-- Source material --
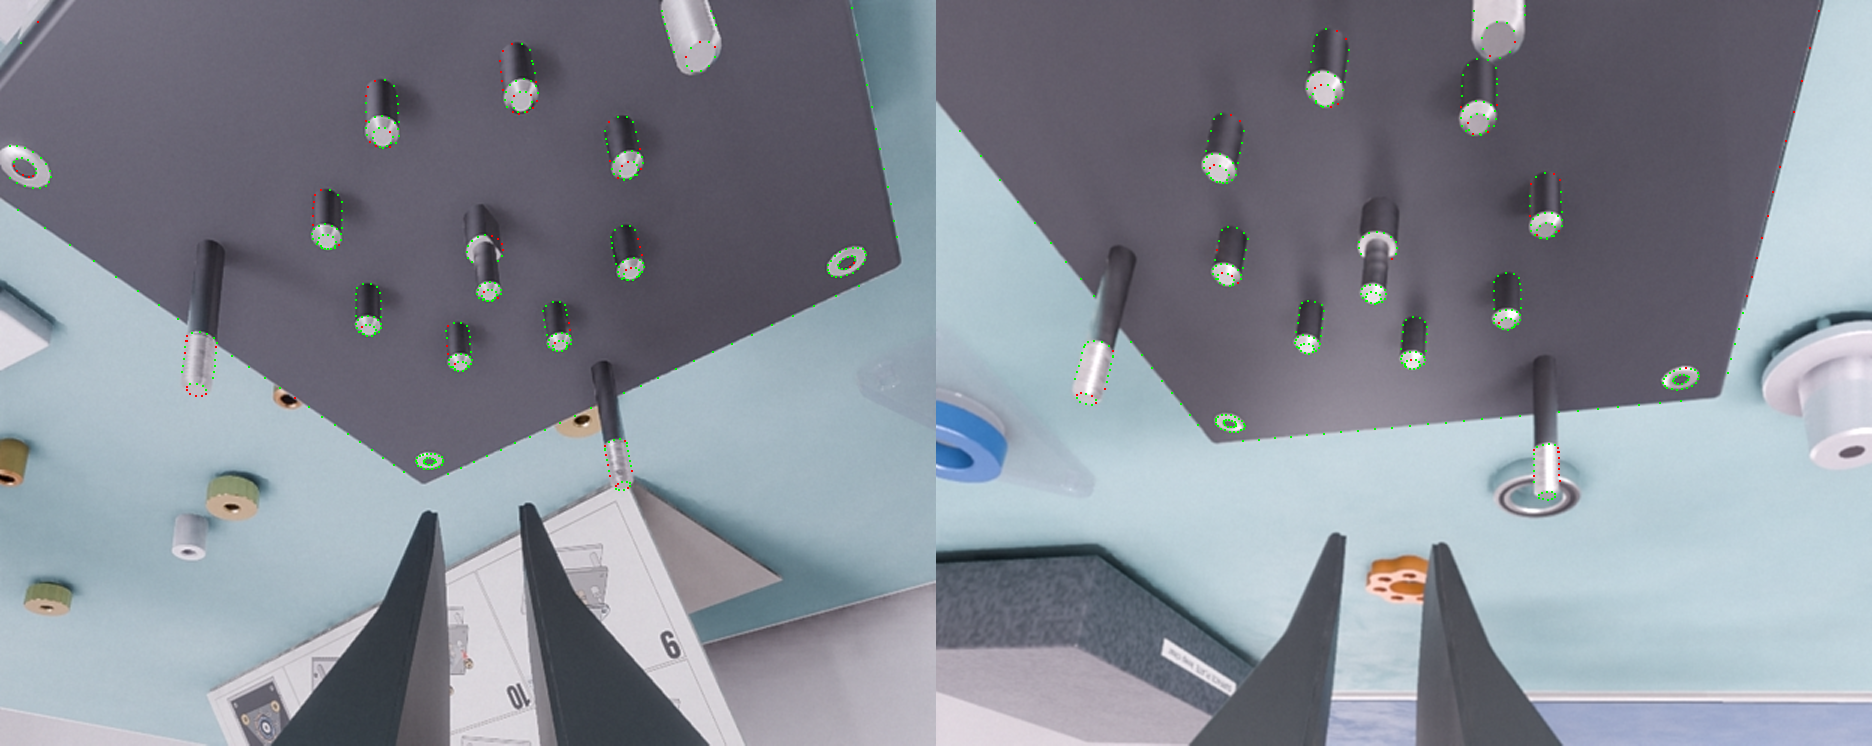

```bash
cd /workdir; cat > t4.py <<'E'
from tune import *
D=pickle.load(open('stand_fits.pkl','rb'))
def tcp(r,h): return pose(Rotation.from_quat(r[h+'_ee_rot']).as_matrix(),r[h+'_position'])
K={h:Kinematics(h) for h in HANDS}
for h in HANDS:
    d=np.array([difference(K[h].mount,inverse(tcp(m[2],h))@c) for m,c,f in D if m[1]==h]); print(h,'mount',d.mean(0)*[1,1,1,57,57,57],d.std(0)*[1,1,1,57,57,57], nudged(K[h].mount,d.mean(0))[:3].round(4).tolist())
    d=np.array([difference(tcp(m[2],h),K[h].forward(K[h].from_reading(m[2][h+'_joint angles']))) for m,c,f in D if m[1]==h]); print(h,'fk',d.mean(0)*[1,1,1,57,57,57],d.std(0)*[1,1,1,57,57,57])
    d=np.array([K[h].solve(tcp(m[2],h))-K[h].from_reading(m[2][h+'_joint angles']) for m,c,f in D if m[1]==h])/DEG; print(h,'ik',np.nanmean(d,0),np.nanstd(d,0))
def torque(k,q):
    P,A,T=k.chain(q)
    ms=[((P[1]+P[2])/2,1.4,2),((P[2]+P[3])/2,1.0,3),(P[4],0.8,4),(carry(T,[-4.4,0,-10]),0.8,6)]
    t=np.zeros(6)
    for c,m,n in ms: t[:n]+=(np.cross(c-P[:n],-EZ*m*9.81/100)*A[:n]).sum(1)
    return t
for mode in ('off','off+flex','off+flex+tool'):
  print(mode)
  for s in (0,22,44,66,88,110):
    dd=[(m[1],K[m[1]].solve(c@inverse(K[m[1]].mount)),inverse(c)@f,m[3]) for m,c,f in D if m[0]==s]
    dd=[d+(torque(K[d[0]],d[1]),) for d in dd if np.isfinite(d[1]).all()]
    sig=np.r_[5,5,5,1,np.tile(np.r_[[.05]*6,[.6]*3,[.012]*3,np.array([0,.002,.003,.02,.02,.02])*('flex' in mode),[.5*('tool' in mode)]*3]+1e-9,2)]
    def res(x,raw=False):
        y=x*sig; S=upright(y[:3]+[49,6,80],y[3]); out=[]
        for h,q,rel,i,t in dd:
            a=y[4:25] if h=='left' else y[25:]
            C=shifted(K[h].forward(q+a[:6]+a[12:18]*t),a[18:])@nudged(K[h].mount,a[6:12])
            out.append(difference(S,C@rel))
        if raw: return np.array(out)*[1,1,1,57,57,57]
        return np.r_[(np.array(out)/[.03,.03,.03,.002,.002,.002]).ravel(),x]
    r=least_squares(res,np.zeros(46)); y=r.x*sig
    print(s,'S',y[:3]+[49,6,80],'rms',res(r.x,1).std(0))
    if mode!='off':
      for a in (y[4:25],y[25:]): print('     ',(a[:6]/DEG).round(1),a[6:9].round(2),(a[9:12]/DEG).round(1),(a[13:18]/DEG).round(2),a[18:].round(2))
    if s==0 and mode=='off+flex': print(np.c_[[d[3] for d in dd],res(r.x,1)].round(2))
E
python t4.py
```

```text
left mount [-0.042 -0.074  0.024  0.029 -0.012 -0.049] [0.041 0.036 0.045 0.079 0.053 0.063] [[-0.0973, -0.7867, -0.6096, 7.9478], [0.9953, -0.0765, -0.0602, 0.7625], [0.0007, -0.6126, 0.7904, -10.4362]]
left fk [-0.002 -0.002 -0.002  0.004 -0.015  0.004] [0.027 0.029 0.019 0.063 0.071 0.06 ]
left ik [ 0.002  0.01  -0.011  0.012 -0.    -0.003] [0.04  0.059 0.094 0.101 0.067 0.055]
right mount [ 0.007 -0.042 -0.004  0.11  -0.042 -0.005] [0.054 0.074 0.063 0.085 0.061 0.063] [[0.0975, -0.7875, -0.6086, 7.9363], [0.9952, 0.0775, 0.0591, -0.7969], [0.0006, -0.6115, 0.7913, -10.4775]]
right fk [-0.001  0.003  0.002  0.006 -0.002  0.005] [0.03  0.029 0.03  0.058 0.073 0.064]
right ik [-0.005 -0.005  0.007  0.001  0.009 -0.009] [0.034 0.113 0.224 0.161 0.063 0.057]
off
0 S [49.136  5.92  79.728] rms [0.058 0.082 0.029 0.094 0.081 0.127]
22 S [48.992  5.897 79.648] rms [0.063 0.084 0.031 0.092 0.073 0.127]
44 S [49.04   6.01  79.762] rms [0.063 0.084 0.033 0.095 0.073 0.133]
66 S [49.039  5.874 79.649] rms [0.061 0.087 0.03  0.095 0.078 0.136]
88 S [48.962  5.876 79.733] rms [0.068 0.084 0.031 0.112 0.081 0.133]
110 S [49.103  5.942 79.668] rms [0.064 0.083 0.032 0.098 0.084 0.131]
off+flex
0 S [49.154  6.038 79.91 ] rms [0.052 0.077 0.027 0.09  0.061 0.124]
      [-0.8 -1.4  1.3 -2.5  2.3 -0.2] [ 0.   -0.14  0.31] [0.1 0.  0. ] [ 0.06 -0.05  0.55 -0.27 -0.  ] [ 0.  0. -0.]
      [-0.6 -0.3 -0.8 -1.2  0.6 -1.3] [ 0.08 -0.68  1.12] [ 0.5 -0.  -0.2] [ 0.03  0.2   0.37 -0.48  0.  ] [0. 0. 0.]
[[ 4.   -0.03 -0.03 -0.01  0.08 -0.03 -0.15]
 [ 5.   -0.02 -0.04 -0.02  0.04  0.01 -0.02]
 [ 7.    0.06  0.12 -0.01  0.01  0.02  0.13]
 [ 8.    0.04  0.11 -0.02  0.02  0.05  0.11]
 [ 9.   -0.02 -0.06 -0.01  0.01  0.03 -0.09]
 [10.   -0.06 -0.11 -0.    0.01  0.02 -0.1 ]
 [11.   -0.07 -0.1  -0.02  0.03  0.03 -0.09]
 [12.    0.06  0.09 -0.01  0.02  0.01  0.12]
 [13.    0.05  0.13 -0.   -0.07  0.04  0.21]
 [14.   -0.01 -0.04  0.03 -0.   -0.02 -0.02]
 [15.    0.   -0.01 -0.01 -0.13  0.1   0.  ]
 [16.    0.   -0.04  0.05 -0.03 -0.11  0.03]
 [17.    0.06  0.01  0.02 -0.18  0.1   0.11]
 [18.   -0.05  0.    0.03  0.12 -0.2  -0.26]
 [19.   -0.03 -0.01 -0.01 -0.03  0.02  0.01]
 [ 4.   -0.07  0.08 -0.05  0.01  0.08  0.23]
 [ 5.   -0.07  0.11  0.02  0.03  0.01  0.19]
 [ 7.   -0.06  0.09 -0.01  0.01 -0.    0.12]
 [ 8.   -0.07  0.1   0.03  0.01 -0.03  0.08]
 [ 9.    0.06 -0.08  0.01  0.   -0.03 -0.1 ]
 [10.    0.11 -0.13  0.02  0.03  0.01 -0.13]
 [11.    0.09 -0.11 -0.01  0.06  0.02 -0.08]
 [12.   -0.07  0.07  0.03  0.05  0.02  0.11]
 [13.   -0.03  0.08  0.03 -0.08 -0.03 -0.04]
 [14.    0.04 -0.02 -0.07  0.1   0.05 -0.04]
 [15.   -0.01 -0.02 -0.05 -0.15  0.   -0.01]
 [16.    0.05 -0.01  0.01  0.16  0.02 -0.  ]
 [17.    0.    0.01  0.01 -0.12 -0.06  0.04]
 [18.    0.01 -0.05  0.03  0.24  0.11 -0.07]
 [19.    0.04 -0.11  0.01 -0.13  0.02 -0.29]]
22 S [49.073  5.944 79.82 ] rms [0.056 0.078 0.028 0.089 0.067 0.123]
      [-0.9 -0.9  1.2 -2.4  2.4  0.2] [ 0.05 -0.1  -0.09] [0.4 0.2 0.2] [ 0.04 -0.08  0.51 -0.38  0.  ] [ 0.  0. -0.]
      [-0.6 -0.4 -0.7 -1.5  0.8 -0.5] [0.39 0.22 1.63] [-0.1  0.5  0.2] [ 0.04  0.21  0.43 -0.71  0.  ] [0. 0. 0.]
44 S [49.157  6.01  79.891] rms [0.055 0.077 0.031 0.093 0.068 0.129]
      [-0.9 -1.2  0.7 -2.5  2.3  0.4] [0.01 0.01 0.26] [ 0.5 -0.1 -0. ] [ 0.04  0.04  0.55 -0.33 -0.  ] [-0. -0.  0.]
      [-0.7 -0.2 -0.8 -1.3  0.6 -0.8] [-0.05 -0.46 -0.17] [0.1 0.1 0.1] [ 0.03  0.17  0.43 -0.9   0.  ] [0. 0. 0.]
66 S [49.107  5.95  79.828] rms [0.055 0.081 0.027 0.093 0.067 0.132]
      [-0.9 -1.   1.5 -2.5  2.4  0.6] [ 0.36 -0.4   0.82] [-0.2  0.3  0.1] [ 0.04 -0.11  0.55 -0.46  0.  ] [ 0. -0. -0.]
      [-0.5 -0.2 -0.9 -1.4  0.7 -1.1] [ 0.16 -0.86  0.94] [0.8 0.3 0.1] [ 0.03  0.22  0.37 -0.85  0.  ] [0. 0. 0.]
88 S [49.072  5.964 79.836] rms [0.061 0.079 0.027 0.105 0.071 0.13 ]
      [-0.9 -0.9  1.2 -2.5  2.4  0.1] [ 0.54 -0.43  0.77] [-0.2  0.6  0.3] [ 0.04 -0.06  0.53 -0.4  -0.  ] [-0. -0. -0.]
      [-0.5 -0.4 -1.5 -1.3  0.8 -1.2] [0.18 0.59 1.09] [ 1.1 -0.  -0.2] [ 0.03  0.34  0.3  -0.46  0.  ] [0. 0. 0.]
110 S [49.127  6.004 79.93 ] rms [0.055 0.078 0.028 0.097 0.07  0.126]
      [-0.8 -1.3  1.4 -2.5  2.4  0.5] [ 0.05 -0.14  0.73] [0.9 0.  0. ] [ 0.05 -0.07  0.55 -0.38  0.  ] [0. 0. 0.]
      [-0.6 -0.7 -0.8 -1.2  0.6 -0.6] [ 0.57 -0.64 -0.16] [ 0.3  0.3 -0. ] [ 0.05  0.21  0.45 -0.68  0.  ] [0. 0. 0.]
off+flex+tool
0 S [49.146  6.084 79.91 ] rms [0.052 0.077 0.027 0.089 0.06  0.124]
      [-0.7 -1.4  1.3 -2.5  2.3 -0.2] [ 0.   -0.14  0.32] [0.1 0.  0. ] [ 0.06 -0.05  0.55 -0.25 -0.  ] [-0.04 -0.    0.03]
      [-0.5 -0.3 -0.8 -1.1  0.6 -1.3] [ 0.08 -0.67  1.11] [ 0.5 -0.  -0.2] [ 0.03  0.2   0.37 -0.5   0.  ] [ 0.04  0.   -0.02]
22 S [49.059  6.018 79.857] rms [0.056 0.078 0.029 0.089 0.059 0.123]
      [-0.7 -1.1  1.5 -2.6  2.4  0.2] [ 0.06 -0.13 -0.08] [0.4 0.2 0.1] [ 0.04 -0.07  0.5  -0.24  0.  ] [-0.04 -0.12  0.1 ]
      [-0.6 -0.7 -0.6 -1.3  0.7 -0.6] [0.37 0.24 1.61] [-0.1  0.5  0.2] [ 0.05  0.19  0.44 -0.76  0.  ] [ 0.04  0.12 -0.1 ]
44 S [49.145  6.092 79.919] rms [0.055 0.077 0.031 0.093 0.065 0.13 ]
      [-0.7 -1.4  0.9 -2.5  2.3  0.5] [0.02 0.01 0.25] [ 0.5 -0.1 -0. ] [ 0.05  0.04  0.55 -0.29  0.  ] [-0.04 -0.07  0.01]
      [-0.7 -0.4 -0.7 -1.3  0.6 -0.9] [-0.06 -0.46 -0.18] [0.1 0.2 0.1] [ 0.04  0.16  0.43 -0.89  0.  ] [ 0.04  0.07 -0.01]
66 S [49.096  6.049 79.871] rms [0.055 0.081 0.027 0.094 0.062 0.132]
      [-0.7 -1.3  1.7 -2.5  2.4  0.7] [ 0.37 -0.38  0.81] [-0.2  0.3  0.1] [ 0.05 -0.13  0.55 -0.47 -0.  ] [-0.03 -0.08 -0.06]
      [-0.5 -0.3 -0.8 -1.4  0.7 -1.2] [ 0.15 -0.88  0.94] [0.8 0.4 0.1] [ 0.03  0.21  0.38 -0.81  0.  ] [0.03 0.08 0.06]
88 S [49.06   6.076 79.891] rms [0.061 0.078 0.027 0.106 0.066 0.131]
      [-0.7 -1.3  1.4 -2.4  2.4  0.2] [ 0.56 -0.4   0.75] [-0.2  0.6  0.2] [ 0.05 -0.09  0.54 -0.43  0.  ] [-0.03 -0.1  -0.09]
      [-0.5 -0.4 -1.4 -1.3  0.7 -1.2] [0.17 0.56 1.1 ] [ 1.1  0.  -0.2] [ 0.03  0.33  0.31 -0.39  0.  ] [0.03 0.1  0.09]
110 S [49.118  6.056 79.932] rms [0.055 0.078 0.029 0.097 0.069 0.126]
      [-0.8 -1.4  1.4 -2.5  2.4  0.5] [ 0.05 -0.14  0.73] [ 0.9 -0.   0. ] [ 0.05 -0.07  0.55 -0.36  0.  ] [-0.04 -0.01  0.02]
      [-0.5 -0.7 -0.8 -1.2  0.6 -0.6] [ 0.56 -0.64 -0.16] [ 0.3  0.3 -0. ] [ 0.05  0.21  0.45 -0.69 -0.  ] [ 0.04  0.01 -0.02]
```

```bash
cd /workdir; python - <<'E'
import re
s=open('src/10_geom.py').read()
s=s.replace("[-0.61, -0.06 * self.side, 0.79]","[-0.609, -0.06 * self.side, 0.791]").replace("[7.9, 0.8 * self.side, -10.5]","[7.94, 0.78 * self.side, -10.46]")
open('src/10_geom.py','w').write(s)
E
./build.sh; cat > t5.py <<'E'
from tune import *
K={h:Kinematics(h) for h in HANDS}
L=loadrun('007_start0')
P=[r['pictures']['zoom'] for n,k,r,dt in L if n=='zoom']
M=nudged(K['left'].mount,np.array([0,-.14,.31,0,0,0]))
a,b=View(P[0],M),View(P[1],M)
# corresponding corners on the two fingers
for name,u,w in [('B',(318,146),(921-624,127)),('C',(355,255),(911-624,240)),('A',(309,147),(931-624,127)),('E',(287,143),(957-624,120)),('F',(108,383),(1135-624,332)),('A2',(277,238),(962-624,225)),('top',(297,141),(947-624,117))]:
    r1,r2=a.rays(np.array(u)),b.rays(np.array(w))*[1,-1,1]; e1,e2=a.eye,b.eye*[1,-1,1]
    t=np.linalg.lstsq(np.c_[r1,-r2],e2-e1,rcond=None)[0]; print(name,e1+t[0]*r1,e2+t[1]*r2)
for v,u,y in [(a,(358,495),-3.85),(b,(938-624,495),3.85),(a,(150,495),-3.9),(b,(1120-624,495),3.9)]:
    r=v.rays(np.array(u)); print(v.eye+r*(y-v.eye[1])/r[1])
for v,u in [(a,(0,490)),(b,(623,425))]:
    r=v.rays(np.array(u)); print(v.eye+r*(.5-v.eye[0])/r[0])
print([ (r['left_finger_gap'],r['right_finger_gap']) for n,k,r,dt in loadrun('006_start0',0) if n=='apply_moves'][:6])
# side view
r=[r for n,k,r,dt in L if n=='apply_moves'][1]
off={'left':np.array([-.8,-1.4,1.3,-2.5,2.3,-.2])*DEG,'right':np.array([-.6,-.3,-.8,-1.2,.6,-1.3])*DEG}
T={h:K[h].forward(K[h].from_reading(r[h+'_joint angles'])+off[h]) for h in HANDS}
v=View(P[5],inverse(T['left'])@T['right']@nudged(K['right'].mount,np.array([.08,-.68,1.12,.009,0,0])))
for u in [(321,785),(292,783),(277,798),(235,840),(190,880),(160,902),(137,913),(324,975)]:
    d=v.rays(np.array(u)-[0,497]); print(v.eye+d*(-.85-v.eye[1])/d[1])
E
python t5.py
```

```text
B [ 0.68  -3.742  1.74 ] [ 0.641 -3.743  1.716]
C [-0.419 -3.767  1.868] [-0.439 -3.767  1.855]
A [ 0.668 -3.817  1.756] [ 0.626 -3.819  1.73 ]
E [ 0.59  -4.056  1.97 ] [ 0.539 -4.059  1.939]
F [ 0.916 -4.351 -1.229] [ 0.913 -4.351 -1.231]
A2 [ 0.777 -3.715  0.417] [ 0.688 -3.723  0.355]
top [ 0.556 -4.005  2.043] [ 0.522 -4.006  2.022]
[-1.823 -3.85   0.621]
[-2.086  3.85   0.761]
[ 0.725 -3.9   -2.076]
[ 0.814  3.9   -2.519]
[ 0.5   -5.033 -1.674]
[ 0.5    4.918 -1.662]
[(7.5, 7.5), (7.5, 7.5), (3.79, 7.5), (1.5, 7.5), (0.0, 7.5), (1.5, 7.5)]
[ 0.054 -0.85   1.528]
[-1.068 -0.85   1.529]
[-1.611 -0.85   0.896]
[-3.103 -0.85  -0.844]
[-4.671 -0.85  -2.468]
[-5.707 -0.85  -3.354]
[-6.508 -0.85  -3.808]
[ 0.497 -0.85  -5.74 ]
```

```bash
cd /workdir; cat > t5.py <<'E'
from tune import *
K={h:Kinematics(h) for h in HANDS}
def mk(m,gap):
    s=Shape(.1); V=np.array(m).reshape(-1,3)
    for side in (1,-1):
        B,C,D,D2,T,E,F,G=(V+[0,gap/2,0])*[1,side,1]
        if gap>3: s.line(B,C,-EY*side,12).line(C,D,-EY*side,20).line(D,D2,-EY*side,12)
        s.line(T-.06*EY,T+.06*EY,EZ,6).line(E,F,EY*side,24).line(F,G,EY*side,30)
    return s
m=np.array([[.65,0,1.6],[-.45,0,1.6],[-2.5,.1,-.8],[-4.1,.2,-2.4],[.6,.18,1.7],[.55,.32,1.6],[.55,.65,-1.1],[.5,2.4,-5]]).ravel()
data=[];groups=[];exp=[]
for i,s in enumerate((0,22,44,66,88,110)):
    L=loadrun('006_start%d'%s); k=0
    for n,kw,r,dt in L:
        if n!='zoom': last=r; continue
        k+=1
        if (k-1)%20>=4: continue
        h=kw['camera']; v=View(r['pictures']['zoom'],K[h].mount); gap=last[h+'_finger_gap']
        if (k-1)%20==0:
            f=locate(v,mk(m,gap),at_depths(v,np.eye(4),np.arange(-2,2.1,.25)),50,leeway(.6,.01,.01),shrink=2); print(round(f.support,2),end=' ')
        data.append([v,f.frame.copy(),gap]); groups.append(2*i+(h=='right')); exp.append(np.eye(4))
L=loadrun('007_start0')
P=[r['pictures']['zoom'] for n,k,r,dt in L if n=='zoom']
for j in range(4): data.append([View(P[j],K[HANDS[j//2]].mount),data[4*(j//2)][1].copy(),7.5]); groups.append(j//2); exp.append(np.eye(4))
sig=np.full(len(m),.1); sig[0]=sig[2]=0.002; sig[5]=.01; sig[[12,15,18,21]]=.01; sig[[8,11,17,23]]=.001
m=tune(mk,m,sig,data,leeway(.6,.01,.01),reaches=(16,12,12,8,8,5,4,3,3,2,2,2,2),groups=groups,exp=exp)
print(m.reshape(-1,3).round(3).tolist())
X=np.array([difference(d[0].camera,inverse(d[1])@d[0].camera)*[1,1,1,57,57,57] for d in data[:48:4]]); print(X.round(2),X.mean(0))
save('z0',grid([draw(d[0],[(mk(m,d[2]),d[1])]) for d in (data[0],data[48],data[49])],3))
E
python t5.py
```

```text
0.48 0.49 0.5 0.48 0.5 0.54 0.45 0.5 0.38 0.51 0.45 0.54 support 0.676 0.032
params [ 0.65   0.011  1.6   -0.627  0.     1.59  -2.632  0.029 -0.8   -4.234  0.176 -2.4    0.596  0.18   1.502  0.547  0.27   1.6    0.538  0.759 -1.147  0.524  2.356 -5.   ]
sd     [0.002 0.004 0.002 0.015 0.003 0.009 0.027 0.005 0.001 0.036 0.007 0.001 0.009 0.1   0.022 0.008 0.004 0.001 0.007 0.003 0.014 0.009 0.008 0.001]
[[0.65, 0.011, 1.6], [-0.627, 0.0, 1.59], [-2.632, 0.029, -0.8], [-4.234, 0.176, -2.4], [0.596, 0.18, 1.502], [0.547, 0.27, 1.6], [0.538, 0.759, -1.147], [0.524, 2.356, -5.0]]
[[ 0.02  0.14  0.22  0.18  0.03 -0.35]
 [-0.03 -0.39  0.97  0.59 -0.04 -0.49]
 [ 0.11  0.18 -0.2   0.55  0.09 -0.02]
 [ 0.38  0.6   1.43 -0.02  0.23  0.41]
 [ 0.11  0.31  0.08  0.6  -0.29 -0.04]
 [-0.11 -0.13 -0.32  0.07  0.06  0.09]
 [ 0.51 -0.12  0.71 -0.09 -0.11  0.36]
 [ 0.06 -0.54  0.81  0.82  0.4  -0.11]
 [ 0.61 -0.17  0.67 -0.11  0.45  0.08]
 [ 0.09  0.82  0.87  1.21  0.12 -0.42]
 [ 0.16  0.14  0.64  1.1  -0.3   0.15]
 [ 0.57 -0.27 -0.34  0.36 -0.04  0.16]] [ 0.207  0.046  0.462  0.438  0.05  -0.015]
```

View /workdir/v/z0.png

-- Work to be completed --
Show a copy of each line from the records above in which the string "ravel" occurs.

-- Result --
        return np.r_[(np.array(out)/[.03,.03,.03,.002,.002,.002]).ravel(),x]
m=np.array([[.65,0,1.6],[-.45,0,1.6],[-2.5,.1,-.8],[-4.1,.2,-2.4],[.6,.18,1.7],[.55,.32,1.6],[.55,.65,-1.1],[.5,2.4,-5]]).ravel()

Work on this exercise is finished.